Dans ce contexte, promouvoir massivement l’installation de pompes à chaleur sans traiter en priorité l’enveloppe des bâtiments revient à ignorer les causes structurelles du problème. Tant que l’isolation et la ventilation ne sont pas améliorées, les besoins énergétiques restent élevés, et les équipements risquent d’être surdimensionnés, coûteux et inefficaces.
Rénover avant d’électrifier
La transition énergétique du secteur du bâtiment ne peut réussir sans une priorité claire donnée à la réduction des besoins, par l’isolation et l’amélioration de la qualité des logements. L’électrification des usages ne peut être qu’un second temps, venant compléter une rénovation ambitieuse et cohérente.

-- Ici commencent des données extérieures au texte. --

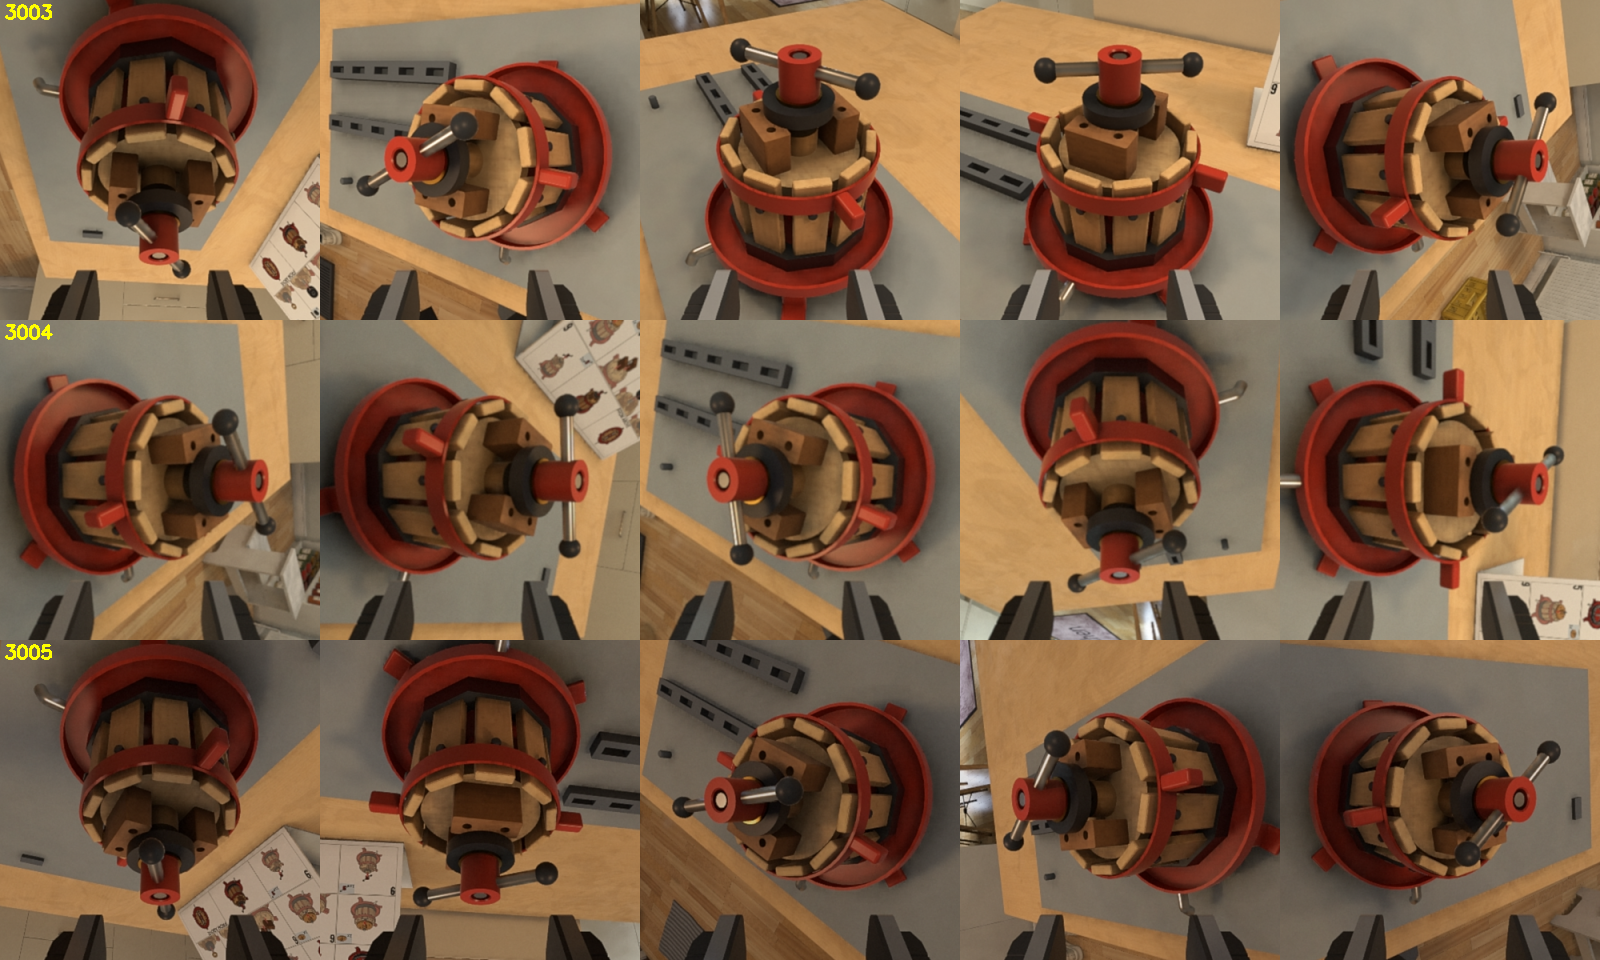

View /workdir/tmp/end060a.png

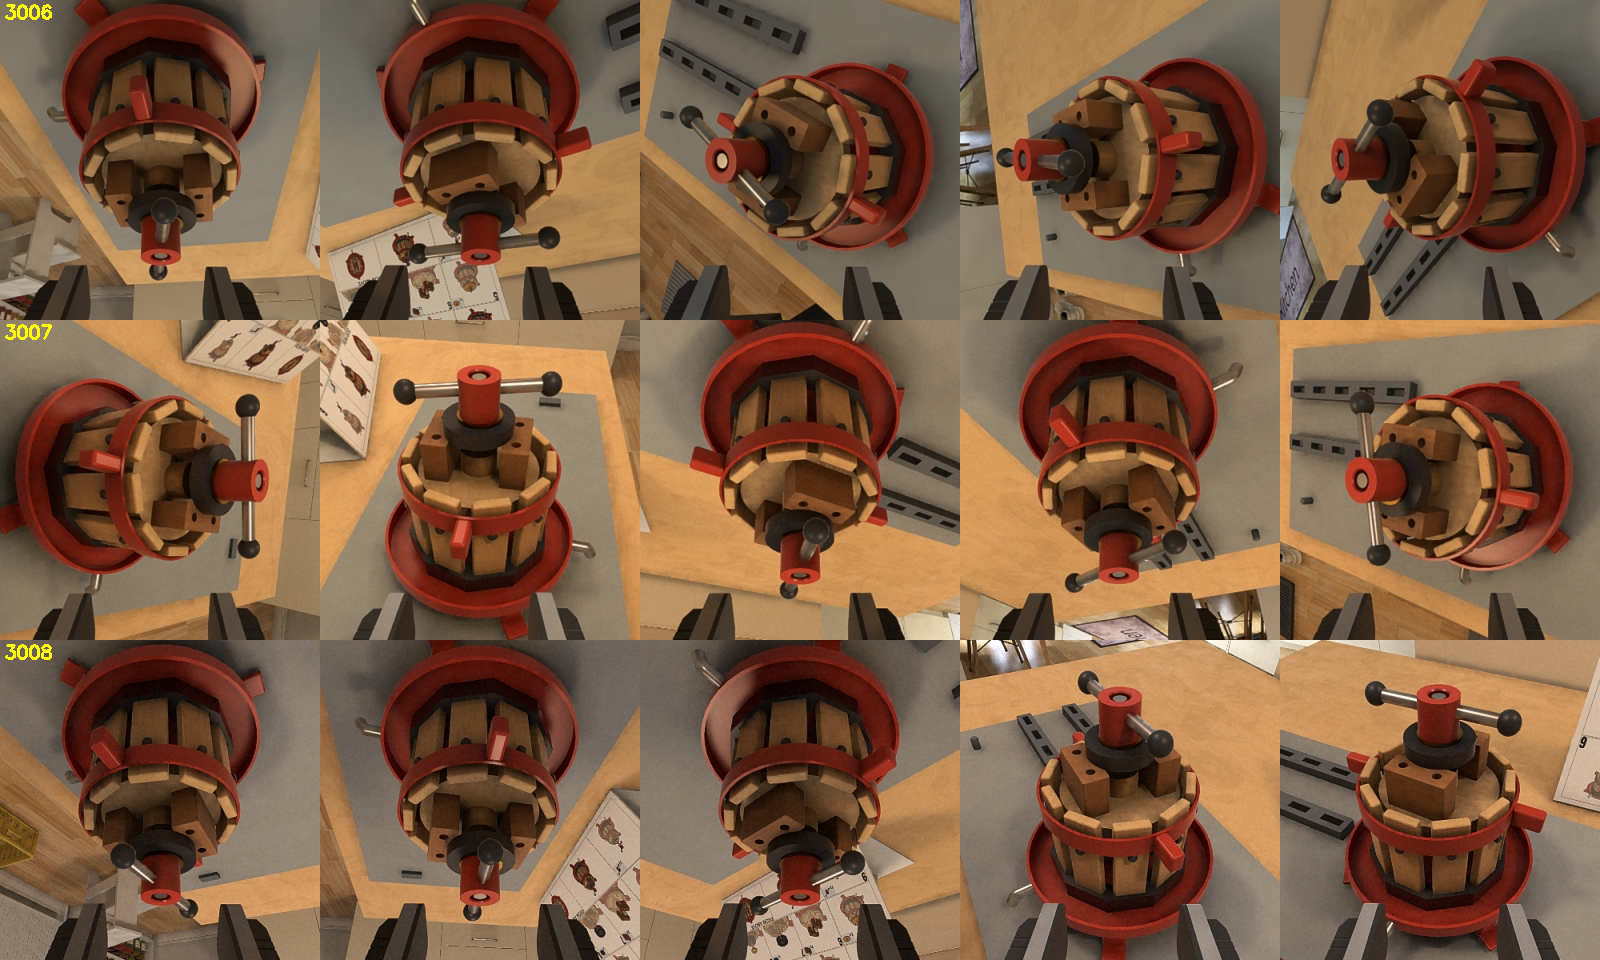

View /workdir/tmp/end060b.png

À défaut, le risque est grand de multiplier des investissements coûteux, inefficaces et socialement injustes, sans répondre aux enjeux climatiques, sanitaires et sociaux que posent les passoires thermiques.
“ Une passoire thermique, ce n’est pas qu’un logement où l’électricité est trop chère. C’est d’abord un logement mal isolé, où l’on développe des pathologies respiratoires et cardiovasculaires. En ce sens, il apparaît très clair que ce plan d’électrification a pour ambition de répondre à des enjeux de réindustrialisation et de souveraineté, mais en aucun cas à la lutte contre la précarité énergétique. “ – Damien Barbosa, coordinateur du collectif Rénovons
Nos demandes
Face à ces constats, le collectif Rénovons formule des demandes claires :
- Interdire le financement de mono-gestes de type installation de PAC dans les passoires thermiques via MaPrimeRénov’ par geste ;
- Redéfinir la notion de passoire énergétique en intégrant explicitement la performance de l’enveloppe du bâtiment ;
- Ne pas financer le remplacement de pompes à chaleur anciennes sans amélioration globale du logement ;
- Maintenir et renforcer le dispositif MaPrimeRénov’ parcours accompagné pour les ménages modestes et très modestes ;
- Revenir, pour ces ménages, à des niveaux d’aides équivalents à ceux de début 2024 afin de permettre des rénovations globales réellement performantes.